Welcome to the story of the Austens — made-up people with a wild accumulation of fictional (but factual) circumstances that raise all kinds of probate and fiduciary litigation issues. What potential problems do you spot here? What are the arguments to be made on all of these contentious issues? Stay tuned to Beyond the Will throughout the next few months as we dig deep into this family’s saga.
The Austen family had been running a rental real estate company, Oceanic Real Estate, LLC, in Massachusetts for over forty years. The company was founded by Jack Austen, who immigrated to the United States from the South Pacific at a young age. He became a United States citizen in his early twenties and founded the company shortly thereafter. He began purchasing and renovating residential real estate properties and using the rental income paid by tenants to purchase additional properties.
Oceanic Real Estate, LLC was a Massachusetts-based limited liability company. Jack was the initial member of the company but, over the years, gifted a portion of his membership interest to his children, Kate (age 35), Charlie (age 32), and Claire (age 30). The value of the underlying real estate owned by the company was projected to be over fifteen million dollars.
Two of his children, Kate and Charlie, took an early interest in the company. Jack’s youngest child, Claire, unfortunately, could not help with the company due to various disabilities.
Kate and Charlie both went to college out of state. Kate returned to Massachusetts immediately after graduating in 2007 and began assisting her father with the company’s management. As time went on, she became responsible for coordinating development projects and handling the company’s finances. Jack began referring to her as his right-hand woman and continually promised to leave the bulk of the company to her when he died.
Charlie graduated from college in 2010 and decided to spend some time traveling before settling back in Massachusetts. Jack appointed him project manager, but after a few years, Charlie was eager to move up within the company like his sister Kate.
Jack’s spouse, Juliet, had little involvement with the company since the beginning and focused on raising their three children. Juliet spent the most time with Claire, who was diagnosed with schizophrenia and bipolar disorder as a teenager. Unfortunately, Claire was unable to maintain steady employment.
After hiring both Kate and Charlie to work full time in the company, Jack decided that he would retire at the age of 75 with the intent that the company would remain in the family.

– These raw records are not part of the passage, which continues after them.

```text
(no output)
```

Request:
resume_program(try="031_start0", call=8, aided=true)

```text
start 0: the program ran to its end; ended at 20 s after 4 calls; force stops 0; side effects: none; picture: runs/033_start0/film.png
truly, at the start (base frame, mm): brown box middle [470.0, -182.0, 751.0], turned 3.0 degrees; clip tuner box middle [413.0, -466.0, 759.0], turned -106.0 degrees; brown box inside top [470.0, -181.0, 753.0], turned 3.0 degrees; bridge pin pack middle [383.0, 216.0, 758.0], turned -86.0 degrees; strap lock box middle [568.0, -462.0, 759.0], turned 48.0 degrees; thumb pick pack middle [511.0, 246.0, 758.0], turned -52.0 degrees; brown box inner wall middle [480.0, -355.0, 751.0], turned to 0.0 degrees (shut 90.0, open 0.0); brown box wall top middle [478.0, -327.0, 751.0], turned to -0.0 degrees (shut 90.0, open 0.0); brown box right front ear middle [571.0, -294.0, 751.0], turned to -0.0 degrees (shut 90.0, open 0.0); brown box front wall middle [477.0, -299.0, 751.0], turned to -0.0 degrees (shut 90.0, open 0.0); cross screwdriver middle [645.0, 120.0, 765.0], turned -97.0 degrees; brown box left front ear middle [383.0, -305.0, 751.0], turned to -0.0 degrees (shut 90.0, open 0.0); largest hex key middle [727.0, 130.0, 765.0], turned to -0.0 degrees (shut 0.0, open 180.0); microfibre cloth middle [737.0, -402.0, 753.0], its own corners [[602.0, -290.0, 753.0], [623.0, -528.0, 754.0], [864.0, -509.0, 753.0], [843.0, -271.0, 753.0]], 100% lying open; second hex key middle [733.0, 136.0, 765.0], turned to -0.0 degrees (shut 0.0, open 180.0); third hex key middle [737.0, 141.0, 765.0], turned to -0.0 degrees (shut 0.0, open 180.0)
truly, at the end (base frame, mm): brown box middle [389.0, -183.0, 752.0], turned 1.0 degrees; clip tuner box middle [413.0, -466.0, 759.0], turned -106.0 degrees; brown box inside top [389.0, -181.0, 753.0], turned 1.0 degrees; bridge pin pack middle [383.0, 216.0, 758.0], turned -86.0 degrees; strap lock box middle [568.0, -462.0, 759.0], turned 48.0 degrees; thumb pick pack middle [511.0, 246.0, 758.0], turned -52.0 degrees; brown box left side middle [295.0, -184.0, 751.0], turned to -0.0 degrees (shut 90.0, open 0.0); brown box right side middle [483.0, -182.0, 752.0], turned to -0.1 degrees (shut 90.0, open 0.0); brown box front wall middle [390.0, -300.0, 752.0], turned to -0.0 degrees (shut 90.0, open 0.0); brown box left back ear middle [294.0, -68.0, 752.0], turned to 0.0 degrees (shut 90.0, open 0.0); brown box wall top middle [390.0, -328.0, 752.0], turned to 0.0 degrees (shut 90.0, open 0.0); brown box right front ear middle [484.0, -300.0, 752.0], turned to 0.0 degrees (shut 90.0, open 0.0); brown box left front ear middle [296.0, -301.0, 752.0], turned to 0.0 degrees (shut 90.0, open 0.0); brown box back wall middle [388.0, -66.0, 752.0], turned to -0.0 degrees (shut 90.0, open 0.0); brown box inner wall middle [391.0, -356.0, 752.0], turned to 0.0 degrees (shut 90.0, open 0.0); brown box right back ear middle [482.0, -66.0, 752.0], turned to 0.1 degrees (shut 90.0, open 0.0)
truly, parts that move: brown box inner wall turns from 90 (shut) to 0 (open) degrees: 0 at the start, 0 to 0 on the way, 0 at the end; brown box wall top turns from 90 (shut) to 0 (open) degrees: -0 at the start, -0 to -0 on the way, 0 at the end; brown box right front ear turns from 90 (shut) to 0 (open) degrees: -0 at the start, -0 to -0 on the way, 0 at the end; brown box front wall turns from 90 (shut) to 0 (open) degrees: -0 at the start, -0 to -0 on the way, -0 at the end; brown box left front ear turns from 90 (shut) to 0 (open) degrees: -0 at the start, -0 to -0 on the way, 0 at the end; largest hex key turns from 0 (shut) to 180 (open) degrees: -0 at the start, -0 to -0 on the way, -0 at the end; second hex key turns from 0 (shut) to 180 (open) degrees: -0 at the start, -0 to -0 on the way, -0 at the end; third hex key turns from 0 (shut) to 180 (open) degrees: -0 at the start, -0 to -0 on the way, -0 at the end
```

He met with an attorney, Eko Hume, in 2016 to discuss a succession plan. Attorney Hume reviewed the Operating Agreement for the LLC and the membership interests held by Kate and Claire, each of whom held a two percent membership interest, with Jack holding the remaining ninety-six percent. Jack stated that he had made gifts of a one percent membership interest to each of Kate and Claire in 2013 and 2014.
Attorney Hume asked who had prepared the transfer documents each time Jack gifted a portion of his membership interest to his children. Jack admitted that the documents were prepared in-house but that his accountant was aware of each transaction, and the K-1s for the LLC reflected the appropriate membership interests. Attorney Hume asked Jack if gift tax returns were ever prepared in connection with the gifts of the membership interests in the LLC, and Jack admitted he was unaware gift tax returns were required to be filed. Attorney Hume advised that given the projected value of the company, gift tax returns likely should have been prepared in connection with each gift.
Attorney Hume prepared an estate plan for Jack’s review based on the information Jack provided. Specifically, Jack’s estate plan directed that his remaining ninety-six percent membership interest in the company be divided equally and distributed outright to his three children. His remaining assets were left to Juliet with an option for her to disclaim the assets, which would leave them to a trust for her benefit during her lifetime and on her death would be distributed outright to the three children. Notably, Jack failed to tell Attorney Hume that his daughter Claire suffered from both schizophrenia and bipolar disorder and had begun receiving governmental benefits. Jack signed his estate plan without advising any of his family members, including Juliet, that he had done so.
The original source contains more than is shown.